Materials and methods:
After screening the electronic database of COVID-19 patients retrospectively, 56 patients with mild COVID-19 infection matched the inclusion criteria and were divided into the four following groups - group having used Hydroxychloroquine (HCQ), group using doxycycline (DOX) + Ivermectin (IVR) combination, group receiving only azithromycin (AZ) and, group receiving only symptomatic treatment.

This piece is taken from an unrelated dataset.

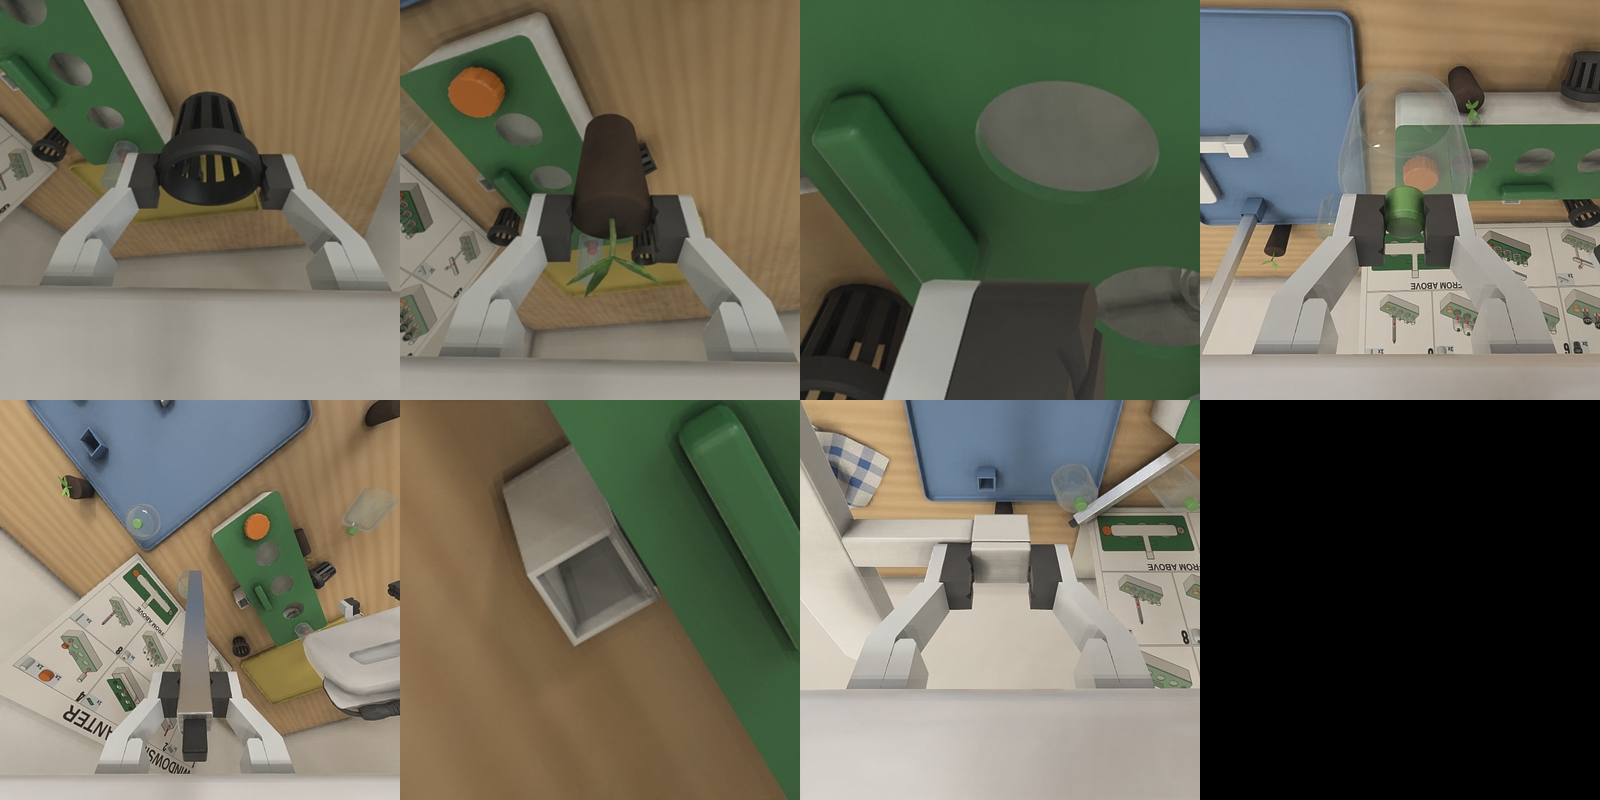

The study's primary objective was to see Clinical response of well-being (CRWB) reporting time after initiating treatment onset between the four different treatment arms.
Results:
CRWB did not differ between the four groups receiving four different managements (p-value 0.846). There was significant correlation between blood levels of LDH (p-value 0.001), CRP (p-value 0.03) and D-dimer (p-value 0.04) with CRWB in IVR+DOX group and, between LDH (p-value 0.001), CRP (p-value 0.01) and age (p-value 0.035) with CRWB in the symptomatic management group.
Conclusion:
Mild COVID-19 infection in patients having low-risk to progress can be managed symptomatically without any specific drug intervention.
Key Words:
COVID 19, Therapeutic Interventions, Symptomatic Management
Introduction: As of 9th January 2021, there has been a worldwide record hit of 87,273,380 cases and 1,899,440 deaths due to the COVID-19 [1]. Guidelines have been quite variable when it comes to treating mild COVID-19 infections, from only symptomatic treatments as per National Institutes of Health (NIH) [2] to IVR+DOX or HCQ in others [3]. These varied recommendations are always creating confusion amongst physicians. There is no universally accepted or recommended guideline on mild COVID-19 infection treatment.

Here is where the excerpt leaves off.